Mier v. Martin

755 So. 2d 958, 99 La.App. 3 Cir. 989, 1999 La. App. LEXIS 3686, 1999 WL 1259635
CourtLouisiana Court of Appeal
DecidedDecember 22, 1999
DocketNo. 99-989
StatusPublished
Cited by1 cases

This text of 755 So. 2d 958 (Mier v. Martin) is published on Counsel Stack Legal Research, covering Louisiana Court of Appeal primary law. Counsel Stack provides free access to over 12 million legal documents including statutes, case law, regulations, and constitutions.

Bluebook
Mier v. Martin, 755 So. 2d 958, 99 La.App. 3 Cir. 989, 1999 La. App. LEXIS 3686, 1999 WL 1259635 (La. Ct. App. 1999).

Opinion

|¶ COOKS, Judge.

Thomas Mier was traveling on East Main Street in New Iberia, Louisiana at the time his pick-up truck was hit by a vehicle operated by Dr. Robert Martin.
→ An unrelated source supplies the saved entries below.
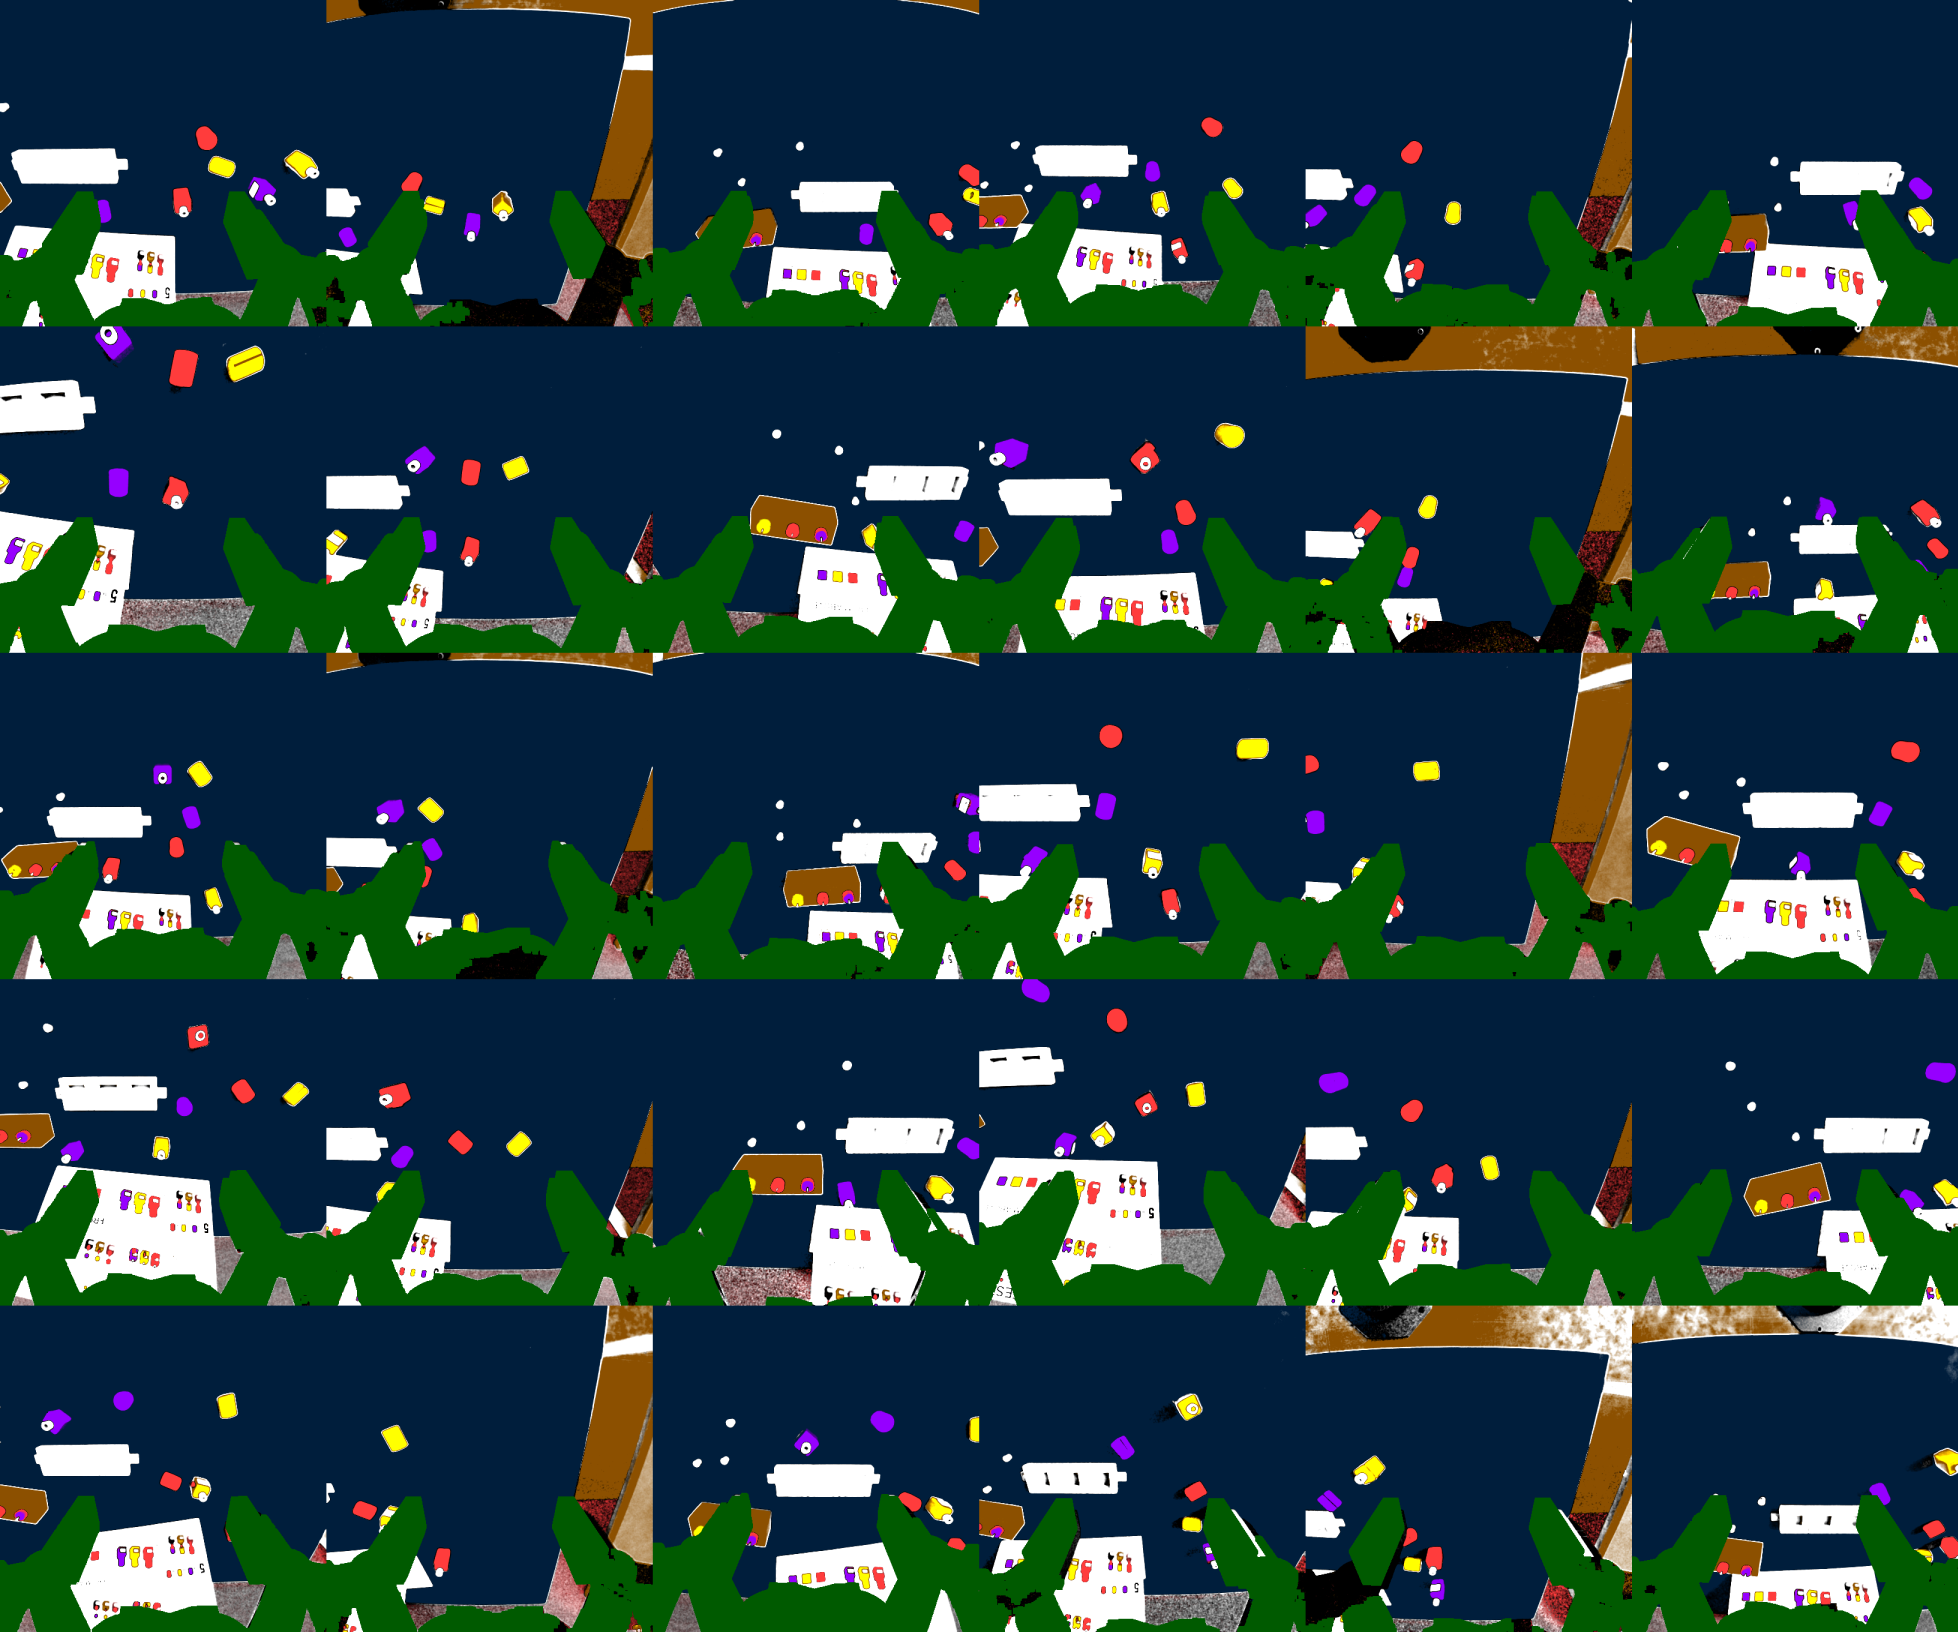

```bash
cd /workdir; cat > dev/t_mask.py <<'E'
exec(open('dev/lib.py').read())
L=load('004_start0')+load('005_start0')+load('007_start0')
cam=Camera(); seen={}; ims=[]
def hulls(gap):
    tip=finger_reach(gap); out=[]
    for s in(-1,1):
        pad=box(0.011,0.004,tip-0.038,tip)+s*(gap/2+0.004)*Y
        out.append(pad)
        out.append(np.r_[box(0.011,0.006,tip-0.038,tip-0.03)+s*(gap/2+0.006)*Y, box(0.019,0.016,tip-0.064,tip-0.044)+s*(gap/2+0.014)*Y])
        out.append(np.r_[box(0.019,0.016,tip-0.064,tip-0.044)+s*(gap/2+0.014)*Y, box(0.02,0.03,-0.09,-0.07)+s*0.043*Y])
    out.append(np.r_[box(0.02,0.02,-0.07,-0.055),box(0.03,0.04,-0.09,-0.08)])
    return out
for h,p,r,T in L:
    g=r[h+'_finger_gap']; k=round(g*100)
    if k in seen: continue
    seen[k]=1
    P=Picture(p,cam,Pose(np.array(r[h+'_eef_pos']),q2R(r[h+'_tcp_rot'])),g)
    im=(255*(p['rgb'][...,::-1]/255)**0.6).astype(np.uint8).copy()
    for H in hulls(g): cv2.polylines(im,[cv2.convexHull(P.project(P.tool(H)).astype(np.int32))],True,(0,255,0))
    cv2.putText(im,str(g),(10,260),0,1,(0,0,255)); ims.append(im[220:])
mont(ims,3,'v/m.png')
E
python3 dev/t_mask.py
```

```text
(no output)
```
Martin alleged Mier was operating his vehicle at night without lights; and thus, he should share fault for causing the accident. The trial court disagreed, allocating 100% fault to Martin. This appeal followed.

FACTS

On October 5,1996, Thomas Mier was traveling west on East Main Street. Simultaneously, Dr. Robert Martin was traveling north on Haik Memorial Drive at its intersection with East Main Street. The intersection is controlled by a stop sign facing traffic on Haik Memorial. Martin claimed he stopped at the sign, then proceeded with caution. As he crossed East Main, intending to enter Iberia General Hospital’s parking lot, his vehicle struck the side of Mier’s pick-up truck.

Dr. Martin was not injured, but Mier was taken by ambulance to a hospital in |2New Iberia for emergency care.1 Thereafter, he sought treatment for back and shoulder pain. All tests were within normal limits, except his physicians noted he had tenderness in his back and shoulder. They prescribed over-the-counter medications for pain and concluded Mier probably sustained a soft tissue injury, which they expected to heal ip about six months.

To dispute Mier’s medical claim, Martin attempted to introduce a surveillance tape of Mier’s physical activity after the accident. Supposedly, the video tape contained footage of Mier from December 3, 1996 through February 12, 1997 “getting around” normally, without evidence of any injury. Mier objected to the video asserting Martin failed to produce it timely pursuant to discovery requests. The trial court agreed and refused to admit it.

At the close of trial, the judge concluded the evidence and testimony favored Mier. In his written reasons for judgment, the judge assessed 100% fault to Martin, awarding Mier $15,000.00 for general damages, $6,550.00 for lost wages, and medical expenses in the amount of $11,731.36.

Dr. Martin contends the trial court erred in assessing him with 100% fault for causing the accident. Martin also disputes the trial court’s medical and past wage awards on grounds of excessiveness and he insists the trial court inappropriately included finance charges in its calculation of damages. Finally, he assigns error to the trial court’s refusal to admit the surveillance tape as evidence.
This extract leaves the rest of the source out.